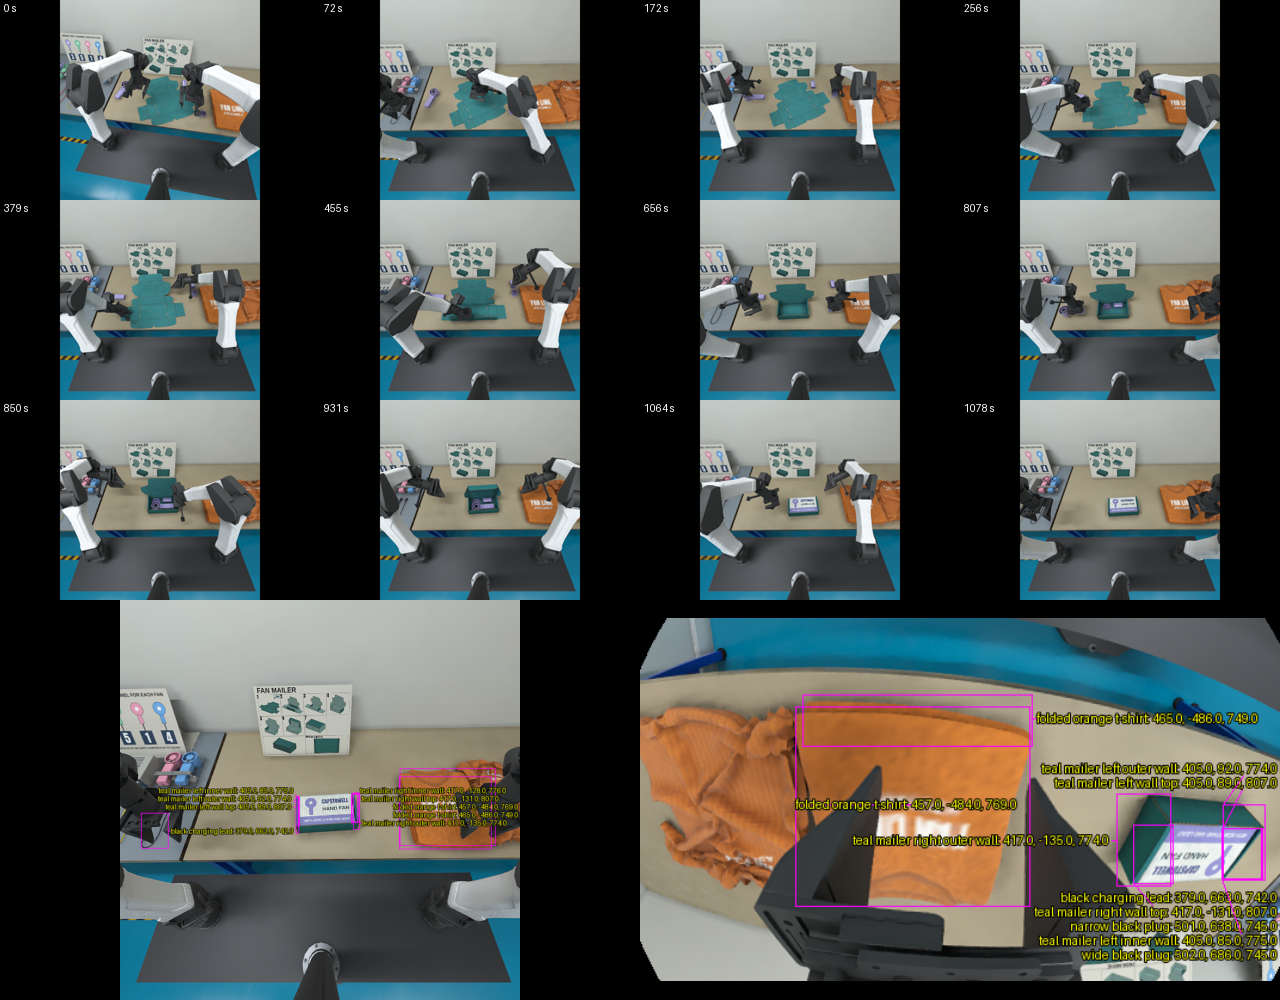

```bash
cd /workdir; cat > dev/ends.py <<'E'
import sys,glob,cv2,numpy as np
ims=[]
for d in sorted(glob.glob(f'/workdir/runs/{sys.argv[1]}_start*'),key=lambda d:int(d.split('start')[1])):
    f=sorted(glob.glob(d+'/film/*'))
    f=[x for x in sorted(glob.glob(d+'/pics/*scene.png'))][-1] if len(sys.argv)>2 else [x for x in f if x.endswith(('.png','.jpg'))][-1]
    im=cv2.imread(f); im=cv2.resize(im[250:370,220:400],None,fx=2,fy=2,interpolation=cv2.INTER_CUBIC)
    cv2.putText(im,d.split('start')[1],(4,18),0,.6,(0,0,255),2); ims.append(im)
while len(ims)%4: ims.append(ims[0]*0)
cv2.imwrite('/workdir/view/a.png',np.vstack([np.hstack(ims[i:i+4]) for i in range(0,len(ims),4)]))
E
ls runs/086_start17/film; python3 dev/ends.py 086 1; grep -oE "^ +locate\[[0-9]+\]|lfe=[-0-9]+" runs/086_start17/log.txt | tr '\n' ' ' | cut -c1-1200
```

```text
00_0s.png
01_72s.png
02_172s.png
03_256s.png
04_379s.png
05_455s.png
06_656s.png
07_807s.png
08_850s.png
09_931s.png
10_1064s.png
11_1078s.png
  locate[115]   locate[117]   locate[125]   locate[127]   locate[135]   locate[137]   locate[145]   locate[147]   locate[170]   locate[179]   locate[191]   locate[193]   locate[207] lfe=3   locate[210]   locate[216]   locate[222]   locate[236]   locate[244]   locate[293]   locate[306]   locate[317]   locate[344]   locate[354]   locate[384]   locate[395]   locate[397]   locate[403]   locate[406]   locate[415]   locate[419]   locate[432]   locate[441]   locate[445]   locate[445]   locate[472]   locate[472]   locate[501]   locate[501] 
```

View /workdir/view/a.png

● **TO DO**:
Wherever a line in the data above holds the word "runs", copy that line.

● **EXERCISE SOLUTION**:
for d in sorted(glob.glob(f'/workdir/runs/{sys.argv[1]}_start*'),key=lambda d:int(d.split('start')[1])):
ls runs/086_start17/film; python3 dev/ends.py 086 1; grep -oE "^ +locate\[[0-9]+\]|lfe=[-0-9]+" runs/086_start17/log.txt | tr '\n' ' ' | cut -c1-1200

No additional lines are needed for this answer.